Yes. In the present world unfortunately I don’t think we have lots of data to say either way, though it’s probably a combination of both. We should be tolerant, and also accept that not wanting to conform to gender stereotypes does not necessarily means that one needs to change sex, though sometimes it does.

> But there's a perspective, and from what I casually observe, is a genuine concern among some more conservative leaning folks. People are concerned that young people are being pushed into harmful surgeries.

I think that’s a very valid concern, considering the irreversibility of it and the potential harm. Being conservative is not in itself a bad thing: you can be conservative, empathetic and tolerant. There is no such excuse for homophobia, though, when there is no harm done to anyone.

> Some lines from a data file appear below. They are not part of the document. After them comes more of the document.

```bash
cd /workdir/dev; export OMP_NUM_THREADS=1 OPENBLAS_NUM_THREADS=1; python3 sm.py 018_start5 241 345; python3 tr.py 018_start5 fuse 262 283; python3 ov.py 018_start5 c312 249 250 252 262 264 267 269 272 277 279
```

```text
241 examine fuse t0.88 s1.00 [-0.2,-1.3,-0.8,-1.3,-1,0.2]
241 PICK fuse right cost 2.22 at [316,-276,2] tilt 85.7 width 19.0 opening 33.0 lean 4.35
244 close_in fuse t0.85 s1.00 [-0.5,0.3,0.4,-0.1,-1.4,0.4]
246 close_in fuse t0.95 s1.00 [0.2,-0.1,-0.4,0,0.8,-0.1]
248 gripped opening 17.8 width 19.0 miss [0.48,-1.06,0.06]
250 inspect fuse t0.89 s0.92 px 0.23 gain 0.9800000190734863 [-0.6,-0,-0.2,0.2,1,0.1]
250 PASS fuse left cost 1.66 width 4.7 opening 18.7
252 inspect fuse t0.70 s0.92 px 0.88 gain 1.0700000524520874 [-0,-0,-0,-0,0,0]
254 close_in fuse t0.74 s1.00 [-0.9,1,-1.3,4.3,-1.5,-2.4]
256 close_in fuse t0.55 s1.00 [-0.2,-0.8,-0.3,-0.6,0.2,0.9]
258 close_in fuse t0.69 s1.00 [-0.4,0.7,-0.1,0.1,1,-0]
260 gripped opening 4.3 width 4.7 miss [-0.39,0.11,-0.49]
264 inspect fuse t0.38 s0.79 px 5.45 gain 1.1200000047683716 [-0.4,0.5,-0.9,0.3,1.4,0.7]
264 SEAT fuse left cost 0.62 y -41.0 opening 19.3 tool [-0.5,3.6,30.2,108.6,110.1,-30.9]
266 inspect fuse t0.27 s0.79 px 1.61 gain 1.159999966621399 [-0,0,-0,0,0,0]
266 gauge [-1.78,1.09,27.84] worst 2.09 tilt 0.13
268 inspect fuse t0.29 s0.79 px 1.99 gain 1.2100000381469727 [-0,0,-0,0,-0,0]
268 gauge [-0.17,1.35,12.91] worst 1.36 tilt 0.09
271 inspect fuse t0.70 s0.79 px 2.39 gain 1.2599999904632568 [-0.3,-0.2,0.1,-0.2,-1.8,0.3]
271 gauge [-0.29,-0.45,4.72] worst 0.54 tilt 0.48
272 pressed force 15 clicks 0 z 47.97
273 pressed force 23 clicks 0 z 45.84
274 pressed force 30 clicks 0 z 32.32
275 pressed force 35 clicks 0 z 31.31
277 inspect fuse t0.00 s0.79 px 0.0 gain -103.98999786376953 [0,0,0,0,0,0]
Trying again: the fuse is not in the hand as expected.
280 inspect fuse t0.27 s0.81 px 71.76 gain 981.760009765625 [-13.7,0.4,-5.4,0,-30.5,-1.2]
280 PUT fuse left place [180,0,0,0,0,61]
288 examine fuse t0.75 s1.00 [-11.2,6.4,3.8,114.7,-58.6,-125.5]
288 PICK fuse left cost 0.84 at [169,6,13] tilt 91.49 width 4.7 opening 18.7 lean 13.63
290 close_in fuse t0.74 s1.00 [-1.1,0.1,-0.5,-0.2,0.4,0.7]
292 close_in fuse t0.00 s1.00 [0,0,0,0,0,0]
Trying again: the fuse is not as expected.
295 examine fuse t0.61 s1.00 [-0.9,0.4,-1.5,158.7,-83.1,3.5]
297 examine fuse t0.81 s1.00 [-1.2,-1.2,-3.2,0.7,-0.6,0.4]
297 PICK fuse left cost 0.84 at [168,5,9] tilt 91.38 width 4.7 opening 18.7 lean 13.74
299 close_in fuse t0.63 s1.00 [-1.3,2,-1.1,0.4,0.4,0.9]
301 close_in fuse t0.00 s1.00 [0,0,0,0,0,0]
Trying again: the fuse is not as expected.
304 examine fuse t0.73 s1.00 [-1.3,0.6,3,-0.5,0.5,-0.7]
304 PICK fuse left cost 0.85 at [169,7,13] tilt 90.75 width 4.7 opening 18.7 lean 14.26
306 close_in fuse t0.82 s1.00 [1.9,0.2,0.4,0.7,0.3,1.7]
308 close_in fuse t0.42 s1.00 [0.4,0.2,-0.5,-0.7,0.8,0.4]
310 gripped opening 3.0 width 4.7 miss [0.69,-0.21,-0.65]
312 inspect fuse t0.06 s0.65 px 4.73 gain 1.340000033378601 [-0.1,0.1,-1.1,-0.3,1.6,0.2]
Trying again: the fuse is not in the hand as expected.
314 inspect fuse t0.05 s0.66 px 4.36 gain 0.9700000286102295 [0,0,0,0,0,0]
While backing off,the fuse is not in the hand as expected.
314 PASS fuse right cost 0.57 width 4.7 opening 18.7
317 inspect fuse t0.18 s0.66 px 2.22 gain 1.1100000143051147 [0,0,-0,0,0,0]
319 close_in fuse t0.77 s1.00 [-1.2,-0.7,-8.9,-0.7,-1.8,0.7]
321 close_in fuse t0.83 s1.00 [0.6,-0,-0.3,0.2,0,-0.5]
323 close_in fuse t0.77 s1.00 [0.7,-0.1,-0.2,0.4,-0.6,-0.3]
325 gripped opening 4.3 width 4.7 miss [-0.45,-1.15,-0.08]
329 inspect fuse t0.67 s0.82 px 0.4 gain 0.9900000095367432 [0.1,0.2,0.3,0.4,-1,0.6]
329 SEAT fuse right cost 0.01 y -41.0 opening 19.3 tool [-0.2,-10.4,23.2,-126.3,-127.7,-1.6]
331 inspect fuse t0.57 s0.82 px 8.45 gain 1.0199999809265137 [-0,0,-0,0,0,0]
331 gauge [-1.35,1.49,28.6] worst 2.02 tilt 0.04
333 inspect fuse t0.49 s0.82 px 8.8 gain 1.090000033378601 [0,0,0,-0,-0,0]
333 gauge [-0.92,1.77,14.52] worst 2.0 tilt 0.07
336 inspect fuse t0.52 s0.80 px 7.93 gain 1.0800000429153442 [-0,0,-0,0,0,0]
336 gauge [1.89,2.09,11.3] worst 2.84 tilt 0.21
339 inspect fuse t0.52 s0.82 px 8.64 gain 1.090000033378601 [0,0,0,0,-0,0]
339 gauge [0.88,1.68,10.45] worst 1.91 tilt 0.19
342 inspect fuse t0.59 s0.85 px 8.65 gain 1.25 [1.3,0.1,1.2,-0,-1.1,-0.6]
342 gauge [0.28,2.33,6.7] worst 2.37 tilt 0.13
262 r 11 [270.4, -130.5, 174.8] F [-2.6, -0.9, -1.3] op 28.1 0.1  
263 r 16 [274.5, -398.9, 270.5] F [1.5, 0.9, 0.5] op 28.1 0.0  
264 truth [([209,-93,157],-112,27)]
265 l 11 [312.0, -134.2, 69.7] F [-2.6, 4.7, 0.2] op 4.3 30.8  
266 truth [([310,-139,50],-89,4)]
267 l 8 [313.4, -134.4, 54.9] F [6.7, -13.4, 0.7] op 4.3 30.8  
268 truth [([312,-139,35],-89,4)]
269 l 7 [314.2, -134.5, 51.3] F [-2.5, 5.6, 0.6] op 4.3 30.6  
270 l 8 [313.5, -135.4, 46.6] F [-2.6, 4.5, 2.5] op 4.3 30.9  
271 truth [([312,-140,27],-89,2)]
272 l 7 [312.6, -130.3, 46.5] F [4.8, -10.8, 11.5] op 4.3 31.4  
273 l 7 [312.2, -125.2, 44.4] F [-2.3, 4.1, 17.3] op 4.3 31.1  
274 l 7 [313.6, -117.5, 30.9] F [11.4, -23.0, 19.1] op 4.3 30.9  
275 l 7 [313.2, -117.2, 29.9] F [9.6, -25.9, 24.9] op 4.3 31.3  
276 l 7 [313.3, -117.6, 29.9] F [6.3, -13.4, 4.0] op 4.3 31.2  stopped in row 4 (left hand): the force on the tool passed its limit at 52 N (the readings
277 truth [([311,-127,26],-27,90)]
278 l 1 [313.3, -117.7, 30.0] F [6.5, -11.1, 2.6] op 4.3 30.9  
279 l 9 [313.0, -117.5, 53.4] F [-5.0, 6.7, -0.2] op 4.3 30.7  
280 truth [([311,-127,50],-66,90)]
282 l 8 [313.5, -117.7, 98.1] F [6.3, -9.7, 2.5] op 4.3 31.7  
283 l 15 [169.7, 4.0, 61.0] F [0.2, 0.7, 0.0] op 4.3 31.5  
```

To go further, Veteran status is a choice, but we choose to protect it in order to encourage that choice.


That is true I forgot that one.


Is there any reason they shouldn't have adoption rights? What's the harm in that?


In the INCORRECT alt world where being gay is a choice? The implication is that gay parents would demonstrate parenting that encourages gay children. spiraling into some stupid ideas about feedback loops which can't be supported by real world data because this isn't a real thing. The real world just can't be explained by plausible mechanics with homosexuality secretly being a choice without some fairly extreme side effects.

Imagining it were a choice has so many additional implications, which, while dumb, are genuine fears of some conservative worldviews, but I guess would be real problems. Frustrating, circuitous logic.